Dagmar Schipanski darf nun wie jeder Ausstellungsbesucher durch alle Brillen(stärken) schauen, die der extrem kurzsichtige Philosoph im Laufe seines Lebens trug. "Hier sehen Sie, was Nietzsche vom Engadin gesehen hat, nämlich gar nichts!" Wir betrachten Nietzsches Petroleumkocher, den Ratgeber "Wie ernährt man sich gut und billig?" sowie ein "Diätetisches Koch-Buch mit besonderer Rücksicht auf den Tisch für Magenkranke", als Oettermann von Wagners Rat berichtet, der Philosoph solle doch heiraten, das sei "viel hygienischer". Nietzsche bestand auf einer klugen Frau mit ungemein viel Geld. Im größten Raum stehen lauter geöffnete Reisekoffer. In den Koffern ist das philosophische Hauptwerk, von der "Morgenröthe" bis zum "Ecce homo", entstanden unterwegs, immer irgendwo zwischen Sils Maria, Rapallo und Turin. Oben dann die Bilder der Krankheit, van de Veldes Entwürfe zu einer Nietzsche-Gedenkstätte (mit Stadion!), Georg Kolbes Zarathustra-Skulptur (1931) auf Fotos, Hitler vor der Nietzsche-Büste, ein Mussolini-Telegramm an Nietzsches Schwester... Und hier die drei Totenmasken!, ruft ein Ausstellungsführer, da seien noch Nietzsches Barthaare drin. Hoffentlich komme keiner auf die Idee, die DNA zu klonen! - Die Umstehenden lachen mit leicht vibrierendem Entsetzen. Haben sie denn vorhin Rüdiger Safranskis Vortrag nicht gehört?

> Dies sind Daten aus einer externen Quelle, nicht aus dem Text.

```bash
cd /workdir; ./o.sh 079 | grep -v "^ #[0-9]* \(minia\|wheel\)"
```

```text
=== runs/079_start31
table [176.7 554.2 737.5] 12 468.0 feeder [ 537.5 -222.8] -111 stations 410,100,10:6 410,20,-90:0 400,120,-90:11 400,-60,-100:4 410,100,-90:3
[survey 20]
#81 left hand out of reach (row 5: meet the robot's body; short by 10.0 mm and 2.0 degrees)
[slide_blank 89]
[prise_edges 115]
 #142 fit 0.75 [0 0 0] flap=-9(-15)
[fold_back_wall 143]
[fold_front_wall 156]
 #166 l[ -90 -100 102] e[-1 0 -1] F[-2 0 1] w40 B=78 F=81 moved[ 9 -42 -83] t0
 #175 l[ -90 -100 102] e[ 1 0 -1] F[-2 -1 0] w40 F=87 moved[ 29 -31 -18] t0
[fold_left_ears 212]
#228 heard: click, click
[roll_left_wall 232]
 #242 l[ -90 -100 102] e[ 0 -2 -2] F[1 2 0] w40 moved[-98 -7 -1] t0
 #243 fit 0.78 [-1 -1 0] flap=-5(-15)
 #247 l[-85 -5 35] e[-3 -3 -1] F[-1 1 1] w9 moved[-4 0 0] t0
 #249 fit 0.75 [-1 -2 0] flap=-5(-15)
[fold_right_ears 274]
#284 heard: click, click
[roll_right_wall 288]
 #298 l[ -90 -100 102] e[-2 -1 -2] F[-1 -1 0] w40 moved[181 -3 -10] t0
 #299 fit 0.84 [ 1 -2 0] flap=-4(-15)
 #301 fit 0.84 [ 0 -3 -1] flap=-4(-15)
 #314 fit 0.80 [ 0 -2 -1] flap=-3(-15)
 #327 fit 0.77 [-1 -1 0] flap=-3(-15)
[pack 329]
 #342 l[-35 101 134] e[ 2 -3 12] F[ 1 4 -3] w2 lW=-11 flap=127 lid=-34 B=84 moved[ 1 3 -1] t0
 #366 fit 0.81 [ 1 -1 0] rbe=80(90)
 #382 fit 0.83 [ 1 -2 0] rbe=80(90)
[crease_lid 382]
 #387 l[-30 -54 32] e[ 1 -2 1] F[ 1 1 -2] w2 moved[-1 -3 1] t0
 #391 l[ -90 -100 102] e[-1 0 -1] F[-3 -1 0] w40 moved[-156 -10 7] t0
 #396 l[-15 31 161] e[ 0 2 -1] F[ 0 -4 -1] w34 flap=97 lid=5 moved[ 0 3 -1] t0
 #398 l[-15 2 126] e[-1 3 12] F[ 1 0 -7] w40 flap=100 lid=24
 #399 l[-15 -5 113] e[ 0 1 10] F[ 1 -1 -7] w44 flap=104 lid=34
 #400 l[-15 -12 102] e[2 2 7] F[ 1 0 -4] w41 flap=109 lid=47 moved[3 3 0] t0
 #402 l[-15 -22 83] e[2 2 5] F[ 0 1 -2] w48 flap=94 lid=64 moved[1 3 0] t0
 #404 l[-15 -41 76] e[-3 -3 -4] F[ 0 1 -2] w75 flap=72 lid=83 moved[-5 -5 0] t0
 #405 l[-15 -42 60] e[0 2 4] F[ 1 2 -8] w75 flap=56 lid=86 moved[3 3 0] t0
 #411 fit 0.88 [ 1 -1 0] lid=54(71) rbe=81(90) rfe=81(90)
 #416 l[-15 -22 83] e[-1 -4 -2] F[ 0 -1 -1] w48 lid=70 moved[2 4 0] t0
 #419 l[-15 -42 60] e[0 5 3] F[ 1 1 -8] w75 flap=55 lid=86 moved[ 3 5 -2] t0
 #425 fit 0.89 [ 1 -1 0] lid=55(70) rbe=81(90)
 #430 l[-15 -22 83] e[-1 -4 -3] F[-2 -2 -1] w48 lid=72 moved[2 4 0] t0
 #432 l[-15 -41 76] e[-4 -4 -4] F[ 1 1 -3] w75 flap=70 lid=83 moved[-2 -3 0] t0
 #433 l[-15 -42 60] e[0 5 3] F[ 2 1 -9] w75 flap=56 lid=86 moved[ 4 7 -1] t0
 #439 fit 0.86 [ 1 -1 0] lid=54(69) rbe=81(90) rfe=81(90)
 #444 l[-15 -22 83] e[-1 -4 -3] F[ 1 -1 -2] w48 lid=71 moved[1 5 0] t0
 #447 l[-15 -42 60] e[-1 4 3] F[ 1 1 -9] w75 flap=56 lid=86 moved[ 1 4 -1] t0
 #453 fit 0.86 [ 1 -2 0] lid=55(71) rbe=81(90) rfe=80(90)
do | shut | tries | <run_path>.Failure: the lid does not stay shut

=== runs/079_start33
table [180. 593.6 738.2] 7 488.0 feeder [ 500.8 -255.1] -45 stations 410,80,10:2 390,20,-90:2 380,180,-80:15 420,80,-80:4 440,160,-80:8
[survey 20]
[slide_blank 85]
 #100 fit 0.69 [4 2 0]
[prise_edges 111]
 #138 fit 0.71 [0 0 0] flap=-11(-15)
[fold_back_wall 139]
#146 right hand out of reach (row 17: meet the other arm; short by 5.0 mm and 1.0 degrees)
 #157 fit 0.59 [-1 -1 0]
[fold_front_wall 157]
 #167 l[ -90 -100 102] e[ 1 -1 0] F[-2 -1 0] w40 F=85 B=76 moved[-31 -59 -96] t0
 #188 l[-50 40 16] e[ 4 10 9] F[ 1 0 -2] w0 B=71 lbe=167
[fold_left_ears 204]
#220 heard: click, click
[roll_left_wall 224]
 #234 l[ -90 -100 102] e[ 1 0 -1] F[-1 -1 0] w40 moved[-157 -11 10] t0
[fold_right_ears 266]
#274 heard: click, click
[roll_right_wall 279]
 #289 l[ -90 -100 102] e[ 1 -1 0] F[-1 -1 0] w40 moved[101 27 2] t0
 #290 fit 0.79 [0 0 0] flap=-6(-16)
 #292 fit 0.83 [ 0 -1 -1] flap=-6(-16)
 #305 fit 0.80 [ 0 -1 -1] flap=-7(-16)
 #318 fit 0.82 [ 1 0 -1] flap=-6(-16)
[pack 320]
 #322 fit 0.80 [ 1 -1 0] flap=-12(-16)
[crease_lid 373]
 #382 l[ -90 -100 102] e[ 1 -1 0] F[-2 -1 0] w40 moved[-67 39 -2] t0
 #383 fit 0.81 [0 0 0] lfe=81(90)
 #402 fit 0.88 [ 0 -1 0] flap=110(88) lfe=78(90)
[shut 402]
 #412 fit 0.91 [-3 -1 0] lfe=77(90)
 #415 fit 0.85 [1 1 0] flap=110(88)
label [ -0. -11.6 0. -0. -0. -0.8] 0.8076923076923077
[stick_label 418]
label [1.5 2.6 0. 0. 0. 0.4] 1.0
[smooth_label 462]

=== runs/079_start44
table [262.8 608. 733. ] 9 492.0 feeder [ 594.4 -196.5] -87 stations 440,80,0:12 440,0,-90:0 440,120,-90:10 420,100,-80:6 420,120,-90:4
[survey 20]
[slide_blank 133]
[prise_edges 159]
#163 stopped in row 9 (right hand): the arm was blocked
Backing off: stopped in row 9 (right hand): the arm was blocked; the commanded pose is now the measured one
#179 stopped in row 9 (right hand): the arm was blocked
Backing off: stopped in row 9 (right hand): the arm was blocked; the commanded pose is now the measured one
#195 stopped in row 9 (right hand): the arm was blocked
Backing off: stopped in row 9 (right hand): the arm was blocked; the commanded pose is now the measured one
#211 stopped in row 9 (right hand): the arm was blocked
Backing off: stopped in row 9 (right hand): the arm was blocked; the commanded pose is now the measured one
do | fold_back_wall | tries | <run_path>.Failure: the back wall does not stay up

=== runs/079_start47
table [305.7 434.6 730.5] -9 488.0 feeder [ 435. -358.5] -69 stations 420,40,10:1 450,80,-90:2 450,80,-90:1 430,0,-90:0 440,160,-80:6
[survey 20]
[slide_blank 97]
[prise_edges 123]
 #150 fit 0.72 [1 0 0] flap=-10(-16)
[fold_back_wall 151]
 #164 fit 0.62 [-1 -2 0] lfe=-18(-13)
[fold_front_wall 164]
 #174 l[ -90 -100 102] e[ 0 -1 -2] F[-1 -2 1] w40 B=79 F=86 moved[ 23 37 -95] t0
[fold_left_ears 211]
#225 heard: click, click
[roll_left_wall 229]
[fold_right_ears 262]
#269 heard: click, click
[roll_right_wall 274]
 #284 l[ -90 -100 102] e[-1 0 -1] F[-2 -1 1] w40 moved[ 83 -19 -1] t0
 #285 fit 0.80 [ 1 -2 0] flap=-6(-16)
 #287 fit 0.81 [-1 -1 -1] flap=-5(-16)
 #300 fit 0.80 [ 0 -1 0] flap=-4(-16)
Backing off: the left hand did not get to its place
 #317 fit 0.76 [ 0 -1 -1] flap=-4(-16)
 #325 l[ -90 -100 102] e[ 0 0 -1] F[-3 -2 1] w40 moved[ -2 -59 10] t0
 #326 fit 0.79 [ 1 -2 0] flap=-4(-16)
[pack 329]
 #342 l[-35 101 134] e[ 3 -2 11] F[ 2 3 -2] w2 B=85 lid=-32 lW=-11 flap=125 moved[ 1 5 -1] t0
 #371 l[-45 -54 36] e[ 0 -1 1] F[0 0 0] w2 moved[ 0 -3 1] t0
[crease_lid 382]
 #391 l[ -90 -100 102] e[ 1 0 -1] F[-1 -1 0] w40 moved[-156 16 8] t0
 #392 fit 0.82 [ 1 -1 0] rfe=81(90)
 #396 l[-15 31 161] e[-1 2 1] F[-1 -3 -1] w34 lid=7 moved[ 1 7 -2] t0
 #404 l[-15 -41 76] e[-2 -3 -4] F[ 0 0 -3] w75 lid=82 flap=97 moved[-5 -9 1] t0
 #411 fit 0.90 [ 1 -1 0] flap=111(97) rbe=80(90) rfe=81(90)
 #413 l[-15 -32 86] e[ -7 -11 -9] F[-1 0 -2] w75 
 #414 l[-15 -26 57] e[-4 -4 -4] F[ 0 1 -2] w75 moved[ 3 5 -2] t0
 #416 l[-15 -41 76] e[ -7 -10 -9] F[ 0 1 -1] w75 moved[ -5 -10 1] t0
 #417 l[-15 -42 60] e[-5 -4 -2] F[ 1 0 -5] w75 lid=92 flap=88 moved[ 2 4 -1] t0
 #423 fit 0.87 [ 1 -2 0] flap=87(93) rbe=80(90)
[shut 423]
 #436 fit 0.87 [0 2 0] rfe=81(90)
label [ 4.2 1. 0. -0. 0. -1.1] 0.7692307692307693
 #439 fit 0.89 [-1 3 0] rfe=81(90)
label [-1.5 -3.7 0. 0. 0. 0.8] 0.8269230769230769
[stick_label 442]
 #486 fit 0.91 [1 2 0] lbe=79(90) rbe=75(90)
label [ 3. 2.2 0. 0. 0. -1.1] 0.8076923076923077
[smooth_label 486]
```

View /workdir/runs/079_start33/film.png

"Um sein Leben denken", hat er ihn genannt. Denken statt zu leben, Leben nur ertragen als gedachtes. Safranski kennt einen ganz anderen Nietzsche als die "SZ". Er weiß von seinem beinahe osmotischen Mitleidenkönnen, seiner Unfähigkeit zu Härte. "Nur um es bei sich aushalten zu können, hat er einer ganzen Kultur den Prozess machen müssen." Eben sind wir dabei, auf höchstem zivilisatorischen Niveau den Rückweg ins Tierreich anzutreten, sagt Safranski. Es sei noch immer das Nietzsche-Problem: Wie können wir verhindern, dass wir nach dem Absterben der Religion nicht zu Bestien der Banalität werden? Nietzsche hat den "Nihilismus" nicht beschworen, er hat ihn beschrieben.

Und der "Wille zur Macht", heißt das nicht auch, Macht über sich selbst gewinnen? Genau wie der "Übermensch" zuerst den sich selbst schaffenden, sich selbst übernehmenden Menschen in einer nicht mehr substanziell zu denkenden Kultur meint.

Im Mai beginnt das "Nietzsche-Kolleg" seine Vorlesungen. Der italienische Philosoph Gianni Vattimo spricht fünf Mal über "Nietzsche und die Philosophie der Zukunft". Auf den Nietzsche-Kaffeetassen im Nietzsche-Shop steht: "Ich bin kein Mensch, ich bin Dynamit!"Weimar, Schiller-Museum, bis 31. Dezember. Katalog "Friedrich Nietzsche. Chronik in Bildern und Texten", 864 Seiten, 48 Mark.